By: Amanda Douglas
Many employment agreements contain a bonus provision which will often be couched in terms that, on the face of it, seem to vest complete control of the operation of the bonus with the employer.

As an employer, you will have an interest in having such control, given the bonus may or may not be warranted for each particular year. 

However, a common mistake that employers can make in the exercise of a bonus scheme is to presume that the terms of the bonus allow them absolute discretion. So, in situations where the employer has declined to pay a bonus, they will be surprised to find a challenge to their decision by the employee. It was, after all, their decision and theirs only…..wasn't it? - It was labelled as "discretionary", after all.

These employers will, later, be even more surprised when the Employment Relations Authority or Employment Court ("the courts") tells them they were wrong.

So, how do apparently discretionary terms end up becoming an enforceable part of the relationship?

The starting point is found at s 103(1)(b) of the Employment Relations Act 2000 (the Act), which provides for personal grievances for "unjustified disadvantage". For such a grievance to exist, a "condition of employment" must be altered by the employer, unjustifiably, and to the disadvantage of the employee.

Many employers will not naturally view a discretionary bonus as a "condition of employment". So what exactly is a condition of employment and is a bonus one of them?

The Courts have held that a condition of employment is:
"Broadly speaking, terms of employment are all the rights, benefits and obligations arising out of the employment relationship. The concept is necessarily wider than the terms of an employment contract."

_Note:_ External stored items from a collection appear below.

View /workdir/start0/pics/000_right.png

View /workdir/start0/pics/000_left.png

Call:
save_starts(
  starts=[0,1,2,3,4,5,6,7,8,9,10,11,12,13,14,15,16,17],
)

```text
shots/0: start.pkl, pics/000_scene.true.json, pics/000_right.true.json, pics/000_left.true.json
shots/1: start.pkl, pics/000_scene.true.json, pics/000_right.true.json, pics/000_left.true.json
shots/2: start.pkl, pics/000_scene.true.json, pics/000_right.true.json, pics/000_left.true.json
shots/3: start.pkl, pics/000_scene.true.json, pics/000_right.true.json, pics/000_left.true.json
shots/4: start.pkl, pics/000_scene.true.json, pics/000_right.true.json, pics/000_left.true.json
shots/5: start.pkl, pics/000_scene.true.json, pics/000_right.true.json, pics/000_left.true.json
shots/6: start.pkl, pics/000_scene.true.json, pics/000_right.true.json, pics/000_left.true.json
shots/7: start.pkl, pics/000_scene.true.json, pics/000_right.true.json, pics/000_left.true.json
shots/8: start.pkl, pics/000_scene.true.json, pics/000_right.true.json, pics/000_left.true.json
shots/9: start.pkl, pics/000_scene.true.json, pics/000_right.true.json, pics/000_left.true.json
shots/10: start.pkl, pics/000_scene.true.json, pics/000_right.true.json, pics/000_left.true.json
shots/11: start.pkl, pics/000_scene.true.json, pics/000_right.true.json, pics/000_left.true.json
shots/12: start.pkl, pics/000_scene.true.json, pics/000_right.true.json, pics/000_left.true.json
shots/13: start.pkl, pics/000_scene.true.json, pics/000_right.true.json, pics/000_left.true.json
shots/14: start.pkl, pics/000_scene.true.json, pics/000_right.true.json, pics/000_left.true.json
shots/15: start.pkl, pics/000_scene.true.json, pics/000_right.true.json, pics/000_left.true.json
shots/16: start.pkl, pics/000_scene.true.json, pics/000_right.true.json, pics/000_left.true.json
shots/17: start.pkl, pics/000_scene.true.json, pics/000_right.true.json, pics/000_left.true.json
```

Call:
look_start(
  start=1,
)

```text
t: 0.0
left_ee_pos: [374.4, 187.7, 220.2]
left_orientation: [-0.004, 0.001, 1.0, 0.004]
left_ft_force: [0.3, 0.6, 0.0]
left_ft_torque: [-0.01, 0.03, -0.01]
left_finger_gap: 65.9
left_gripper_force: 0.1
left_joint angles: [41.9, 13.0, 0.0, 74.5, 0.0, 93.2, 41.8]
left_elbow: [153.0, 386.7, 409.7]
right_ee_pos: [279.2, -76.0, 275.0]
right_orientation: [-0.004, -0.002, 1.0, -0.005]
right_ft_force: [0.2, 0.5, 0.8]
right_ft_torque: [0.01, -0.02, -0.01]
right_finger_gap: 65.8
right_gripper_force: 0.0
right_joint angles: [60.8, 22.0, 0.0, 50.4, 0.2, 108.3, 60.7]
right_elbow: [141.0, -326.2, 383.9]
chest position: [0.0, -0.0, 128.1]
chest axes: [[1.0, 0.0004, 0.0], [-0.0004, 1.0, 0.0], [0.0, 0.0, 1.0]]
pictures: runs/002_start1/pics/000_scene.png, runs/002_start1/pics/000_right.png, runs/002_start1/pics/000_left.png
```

A review of several bonus cases reveals that this definition has been used by the courts to capture most bonus clauses from employment agreements, regardless of labels such as "discretionary". For example, bonus payments that have been founded in documents which clearly stated that they were not a part of the employment contract, and could be withdrawn or modified by the employer as they saw fit, have still been held to be a condition of employment. The legal point the courts are making is that a condition of employment is a wider concept than the written terms of the contract.

What an employer should appreciate is where to properly focus its attention. Just because the Courts will classify a bonus clause as a condition of employment, does not mean that the employer is then obligated to pay the bonus.

What the Courts have stated is that an employer, using a discretionary bonus clause, is bound to exercise its discretion to the employee in good faith. So, where the clause provides for discretion to be exercised, the employer must do so, fairly and honestly. If at the end of such an exercise, no bonus will be payable, then so be it and the employee should have no complaint – the employer will have discharged its obligation to exercise its discretion.

The important point for employers is that it will be difficult to argue that a bonus is not caught under the widely interpreted provision at s 103(1)(b) of "condition of employment", no matter what label is put on it.

What an employer should do however is focus on what is contained within the agreement itself. The bonus calculation and whether any amount will be paid should be expressed as discretionary. From there, the employer should ensure that:
  1. there is a history of discretionary calculation treatment.
  2. the payments are not incorporated into wages and are instead paid as separate payments.
  3. the exercise of the discretion is done in good faith.